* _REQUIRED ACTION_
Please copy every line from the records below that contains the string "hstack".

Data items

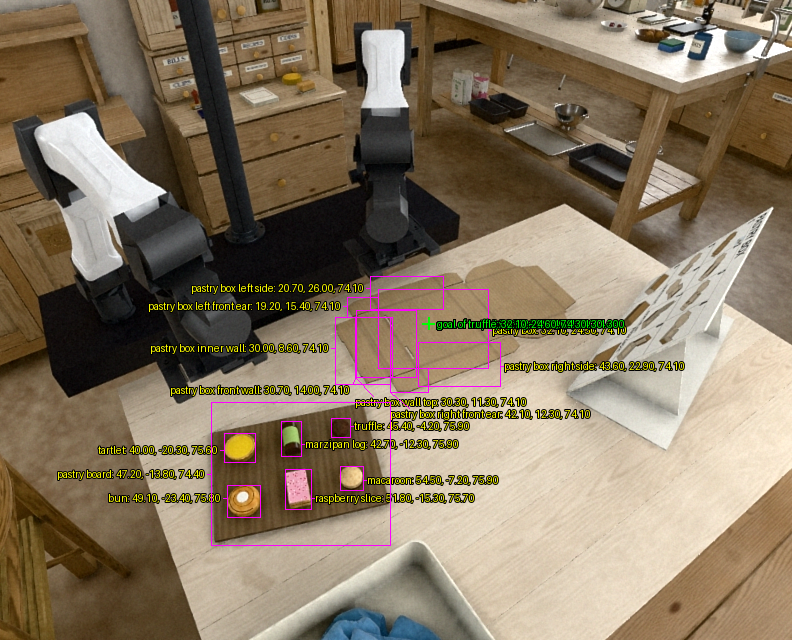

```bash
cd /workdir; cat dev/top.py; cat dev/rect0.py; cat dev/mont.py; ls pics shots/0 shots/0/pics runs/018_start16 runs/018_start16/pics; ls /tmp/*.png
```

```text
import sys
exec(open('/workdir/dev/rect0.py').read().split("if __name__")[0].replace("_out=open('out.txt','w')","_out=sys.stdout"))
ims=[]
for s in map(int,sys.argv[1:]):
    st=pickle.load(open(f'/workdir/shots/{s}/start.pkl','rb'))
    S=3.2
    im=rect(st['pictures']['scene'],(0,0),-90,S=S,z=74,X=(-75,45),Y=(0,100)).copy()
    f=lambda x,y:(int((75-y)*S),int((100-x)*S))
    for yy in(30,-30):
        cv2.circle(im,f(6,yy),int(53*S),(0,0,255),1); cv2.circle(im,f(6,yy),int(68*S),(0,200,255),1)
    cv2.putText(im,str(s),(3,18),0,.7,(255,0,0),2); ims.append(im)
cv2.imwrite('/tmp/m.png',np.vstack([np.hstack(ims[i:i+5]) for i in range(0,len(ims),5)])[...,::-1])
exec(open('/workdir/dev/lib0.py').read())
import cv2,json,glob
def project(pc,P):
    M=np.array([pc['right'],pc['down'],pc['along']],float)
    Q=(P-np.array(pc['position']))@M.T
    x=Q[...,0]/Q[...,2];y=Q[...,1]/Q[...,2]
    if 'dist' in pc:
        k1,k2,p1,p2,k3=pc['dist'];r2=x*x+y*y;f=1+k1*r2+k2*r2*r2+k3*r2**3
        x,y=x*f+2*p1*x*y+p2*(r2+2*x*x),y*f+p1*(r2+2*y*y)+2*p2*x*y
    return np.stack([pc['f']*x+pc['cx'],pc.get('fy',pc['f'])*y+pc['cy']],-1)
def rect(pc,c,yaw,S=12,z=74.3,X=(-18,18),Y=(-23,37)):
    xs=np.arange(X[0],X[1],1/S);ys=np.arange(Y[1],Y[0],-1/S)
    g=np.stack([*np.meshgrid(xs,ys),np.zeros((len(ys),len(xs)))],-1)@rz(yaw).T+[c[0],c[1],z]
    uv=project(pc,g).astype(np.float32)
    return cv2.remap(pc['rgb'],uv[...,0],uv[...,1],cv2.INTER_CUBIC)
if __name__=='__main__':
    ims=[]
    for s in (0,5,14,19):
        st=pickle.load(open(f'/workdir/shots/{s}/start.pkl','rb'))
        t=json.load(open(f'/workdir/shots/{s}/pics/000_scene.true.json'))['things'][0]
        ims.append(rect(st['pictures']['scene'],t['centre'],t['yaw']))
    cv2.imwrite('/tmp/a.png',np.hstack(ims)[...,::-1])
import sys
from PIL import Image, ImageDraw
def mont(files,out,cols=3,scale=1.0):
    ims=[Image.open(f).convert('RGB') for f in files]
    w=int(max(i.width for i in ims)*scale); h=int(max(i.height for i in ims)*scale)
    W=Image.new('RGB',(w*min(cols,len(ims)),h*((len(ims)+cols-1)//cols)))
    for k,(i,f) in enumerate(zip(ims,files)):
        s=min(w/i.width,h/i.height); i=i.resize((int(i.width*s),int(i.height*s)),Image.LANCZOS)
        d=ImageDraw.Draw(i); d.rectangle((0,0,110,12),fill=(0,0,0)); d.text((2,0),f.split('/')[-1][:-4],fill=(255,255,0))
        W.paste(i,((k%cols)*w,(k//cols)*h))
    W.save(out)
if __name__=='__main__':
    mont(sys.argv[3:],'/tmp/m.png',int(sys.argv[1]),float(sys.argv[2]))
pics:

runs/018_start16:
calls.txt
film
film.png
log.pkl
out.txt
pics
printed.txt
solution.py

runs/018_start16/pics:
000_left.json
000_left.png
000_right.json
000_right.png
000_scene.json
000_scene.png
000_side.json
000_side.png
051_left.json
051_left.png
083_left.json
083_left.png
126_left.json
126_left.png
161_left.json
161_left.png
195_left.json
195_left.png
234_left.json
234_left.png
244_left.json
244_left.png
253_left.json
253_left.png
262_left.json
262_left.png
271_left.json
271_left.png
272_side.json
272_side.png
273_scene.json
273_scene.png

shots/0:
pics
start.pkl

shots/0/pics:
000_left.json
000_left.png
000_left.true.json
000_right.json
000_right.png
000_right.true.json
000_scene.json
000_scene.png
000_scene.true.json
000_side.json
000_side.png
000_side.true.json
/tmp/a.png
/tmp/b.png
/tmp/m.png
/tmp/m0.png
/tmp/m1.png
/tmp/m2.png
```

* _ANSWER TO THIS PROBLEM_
cv2.imwrite('/tmp/m.png',np.vstack([np.hstack(ims[i:i+5]) for i in range(0,len(ims),5)])[...,::-1])
    cv2.imwrite('/tmp/a.png',np.hstack(ims)[...,::-1])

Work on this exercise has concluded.